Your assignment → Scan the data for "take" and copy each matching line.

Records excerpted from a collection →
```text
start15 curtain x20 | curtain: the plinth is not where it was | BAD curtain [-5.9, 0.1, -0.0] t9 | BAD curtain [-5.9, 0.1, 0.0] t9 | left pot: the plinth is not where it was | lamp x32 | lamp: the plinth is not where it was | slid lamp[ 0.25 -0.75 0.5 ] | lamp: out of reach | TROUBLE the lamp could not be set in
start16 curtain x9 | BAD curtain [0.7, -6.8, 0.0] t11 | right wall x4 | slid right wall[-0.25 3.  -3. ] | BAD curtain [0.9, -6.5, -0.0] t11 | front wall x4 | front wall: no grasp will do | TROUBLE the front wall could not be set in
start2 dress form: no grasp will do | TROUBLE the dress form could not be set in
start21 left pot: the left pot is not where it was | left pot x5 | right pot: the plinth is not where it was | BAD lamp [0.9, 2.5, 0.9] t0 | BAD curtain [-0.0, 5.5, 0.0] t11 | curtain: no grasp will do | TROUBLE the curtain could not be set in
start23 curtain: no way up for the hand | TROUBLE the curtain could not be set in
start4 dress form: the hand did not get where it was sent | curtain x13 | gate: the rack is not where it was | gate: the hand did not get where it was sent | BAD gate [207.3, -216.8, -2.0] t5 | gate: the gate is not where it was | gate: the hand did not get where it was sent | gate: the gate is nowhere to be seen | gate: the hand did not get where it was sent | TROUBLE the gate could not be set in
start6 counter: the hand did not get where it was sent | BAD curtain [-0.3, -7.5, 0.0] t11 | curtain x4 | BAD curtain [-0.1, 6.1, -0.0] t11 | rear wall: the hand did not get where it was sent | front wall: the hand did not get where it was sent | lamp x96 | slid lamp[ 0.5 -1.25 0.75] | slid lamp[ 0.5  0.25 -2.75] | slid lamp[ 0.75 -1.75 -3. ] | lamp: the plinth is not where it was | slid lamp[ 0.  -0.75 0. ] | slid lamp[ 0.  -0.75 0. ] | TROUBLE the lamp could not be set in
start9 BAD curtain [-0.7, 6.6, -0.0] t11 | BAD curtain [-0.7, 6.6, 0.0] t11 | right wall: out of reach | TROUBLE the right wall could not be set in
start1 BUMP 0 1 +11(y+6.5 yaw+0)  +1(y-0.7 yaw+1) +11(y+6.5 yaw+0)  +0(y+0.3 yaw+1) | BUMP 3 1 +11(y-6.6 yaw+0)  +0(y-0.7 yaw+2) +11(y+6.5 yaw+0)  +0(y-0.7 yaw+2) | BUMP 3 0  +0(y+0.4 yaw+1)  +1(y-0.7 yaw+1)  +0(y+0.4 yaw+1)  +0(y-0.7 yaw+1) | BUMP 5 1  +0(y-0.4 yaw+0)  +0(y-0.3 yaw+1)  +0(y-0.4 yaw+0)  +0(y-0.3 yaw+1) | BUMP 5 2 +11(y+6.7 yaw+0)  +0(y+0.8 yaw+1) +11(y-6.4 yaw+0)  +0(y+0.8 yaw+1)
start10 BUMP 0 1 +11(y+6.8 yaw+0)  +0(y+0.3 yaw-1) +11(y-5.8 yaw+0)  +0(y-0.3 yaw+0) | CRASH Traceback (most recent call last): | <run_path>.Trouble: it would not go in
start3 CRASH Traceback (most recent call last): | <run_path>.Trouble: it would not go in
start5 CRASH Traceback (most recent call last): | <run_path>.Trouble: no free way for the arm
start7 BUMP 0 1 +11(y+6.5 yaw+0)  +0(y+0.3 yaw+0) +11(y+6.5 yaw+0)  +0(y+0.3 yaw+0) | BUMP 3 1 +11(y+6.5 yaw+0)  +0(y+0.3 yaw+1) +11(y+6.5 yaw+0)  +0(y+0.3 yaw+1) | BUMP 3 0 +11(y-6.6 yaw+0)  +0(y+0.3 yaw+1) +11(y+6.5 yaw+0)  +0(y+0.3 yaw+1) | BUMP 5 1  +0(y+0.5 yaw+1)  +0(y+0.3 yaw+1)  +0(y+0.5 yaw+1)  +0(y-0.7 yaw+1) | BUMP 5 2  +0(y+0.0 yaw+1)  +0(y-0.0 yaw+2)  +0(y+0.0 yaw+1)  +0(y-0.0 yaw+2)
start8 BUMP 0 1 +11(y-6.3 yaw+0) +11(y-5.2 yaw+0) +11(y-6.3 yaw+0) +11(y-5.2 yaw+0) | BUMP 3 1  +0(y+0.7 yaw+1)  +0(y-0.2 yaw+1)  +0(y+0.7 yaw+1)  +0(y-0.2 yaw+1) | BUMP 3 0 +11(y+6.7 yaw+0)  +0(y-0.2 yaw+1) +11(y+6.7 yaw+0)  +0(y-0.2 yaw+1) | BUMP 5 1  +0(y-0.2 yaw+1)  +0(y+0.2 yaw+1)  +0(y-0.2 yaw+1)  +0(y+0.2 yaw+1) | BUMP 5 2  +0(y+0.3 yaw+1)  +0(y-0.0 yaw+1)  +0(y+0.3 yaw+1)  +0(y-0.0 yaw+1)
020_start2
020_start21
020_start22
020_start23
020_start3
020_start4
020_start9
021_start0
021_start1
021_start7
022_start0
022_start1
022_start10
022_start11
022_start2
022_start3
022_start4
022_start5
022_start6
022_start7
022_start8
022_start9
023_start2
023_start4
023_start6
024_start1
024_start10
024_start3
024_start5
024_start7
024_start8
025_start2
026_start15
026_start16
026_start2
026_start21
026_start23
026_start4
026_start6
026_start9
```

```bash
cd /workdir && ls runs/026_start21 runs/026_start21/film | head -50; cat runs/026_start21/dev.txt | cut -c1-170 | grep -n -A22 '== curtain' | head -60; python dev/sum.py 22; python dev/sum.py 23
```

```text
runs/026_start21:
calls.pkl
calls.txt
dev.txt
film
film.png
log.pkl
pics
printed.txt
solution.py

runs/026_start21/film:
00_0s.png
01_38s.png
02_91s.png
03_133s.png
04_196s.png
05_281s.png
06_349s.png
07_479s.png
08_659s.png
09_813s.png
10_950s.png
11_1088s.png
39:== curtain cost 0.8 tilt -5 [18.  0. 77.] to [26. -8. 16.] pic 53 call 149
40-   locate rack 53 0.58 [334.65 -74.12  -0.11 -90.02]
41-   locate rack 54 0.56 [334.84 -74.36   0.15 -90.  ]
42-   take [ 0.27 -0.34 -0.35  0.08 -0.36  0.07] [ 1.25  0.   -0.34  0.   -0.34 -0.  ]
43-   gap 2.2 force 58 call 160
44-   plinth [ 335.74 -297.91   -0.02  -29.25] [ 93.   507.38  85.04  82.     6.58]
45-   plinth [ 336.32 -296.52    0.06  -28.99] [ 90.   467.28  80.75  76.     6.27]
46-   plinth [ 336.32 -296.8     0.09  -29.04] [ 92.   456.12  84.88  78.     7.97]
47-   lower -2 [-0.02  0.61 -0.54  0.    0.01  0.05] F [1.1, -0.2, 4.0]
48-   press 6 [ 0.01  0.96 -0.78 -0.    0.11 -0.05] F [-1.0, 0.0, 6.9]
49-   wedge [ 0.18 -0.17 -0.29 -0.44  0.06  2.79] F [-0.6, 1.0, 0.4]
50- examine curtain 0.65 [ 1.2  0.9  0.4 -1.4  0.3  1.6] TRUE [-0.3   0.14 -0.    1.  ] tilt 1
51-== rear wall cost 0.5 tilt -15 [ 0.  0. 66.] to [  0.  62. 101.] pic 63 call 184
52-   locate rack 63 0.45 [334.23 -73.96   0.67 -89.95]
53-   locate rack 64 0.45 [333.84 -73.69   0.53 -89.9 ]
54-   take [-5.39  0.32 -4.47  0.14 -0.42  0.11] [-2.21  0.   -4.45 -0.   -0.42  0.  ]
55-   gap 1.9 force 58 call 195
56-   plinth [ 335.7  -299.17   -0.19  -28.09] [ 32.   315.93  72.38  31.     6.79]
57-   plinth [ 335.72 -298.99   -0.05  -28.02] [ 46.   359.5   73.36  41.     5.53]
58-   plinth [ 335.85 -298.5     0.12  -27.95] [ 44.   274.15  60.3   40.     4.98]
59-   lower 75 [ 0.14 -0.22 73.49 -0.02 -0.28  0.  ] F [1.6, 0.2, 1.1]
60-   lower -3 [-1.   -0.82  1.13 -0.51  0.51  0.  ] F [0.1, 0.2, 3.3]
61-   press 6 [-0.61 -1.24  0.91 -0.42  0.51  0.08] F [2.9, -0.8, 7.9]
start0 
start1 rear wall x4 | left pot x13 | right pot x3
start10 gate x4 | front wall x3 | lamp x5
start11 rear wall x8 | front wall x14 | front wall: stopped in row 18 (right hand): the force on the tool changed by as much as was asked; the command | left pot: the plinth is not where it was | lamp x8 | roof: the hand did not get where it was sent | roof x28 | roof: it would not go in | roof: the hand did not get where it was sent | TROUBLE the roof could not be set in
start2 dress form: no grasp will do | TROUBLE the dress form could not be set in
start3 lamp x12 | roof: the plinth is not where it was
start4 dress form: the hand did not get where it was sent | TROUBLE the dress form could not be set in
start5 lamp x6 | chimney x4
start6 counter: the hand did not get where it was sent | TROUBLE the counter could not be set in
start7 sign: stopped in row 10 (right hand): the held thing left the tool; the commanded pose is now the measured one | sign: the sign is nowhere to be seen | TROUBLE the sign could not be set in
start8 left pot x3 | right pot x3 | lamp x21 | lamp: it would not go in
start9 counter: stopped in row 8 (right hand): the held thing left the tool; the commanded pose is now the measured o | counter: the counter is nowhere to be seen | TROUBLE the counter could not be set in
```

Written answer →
42-   take [ 0.27 -0.34 -0.35  0.08 -0.36  0.07] [ 1.25  0.   -0.34  0.   -0.34 -0.  ]
54-   take [-5.39  0.32 -4.47  0.14 -0.42  0.11] [-2.21  0.   -4.45 -0.   -0.42  0.  ]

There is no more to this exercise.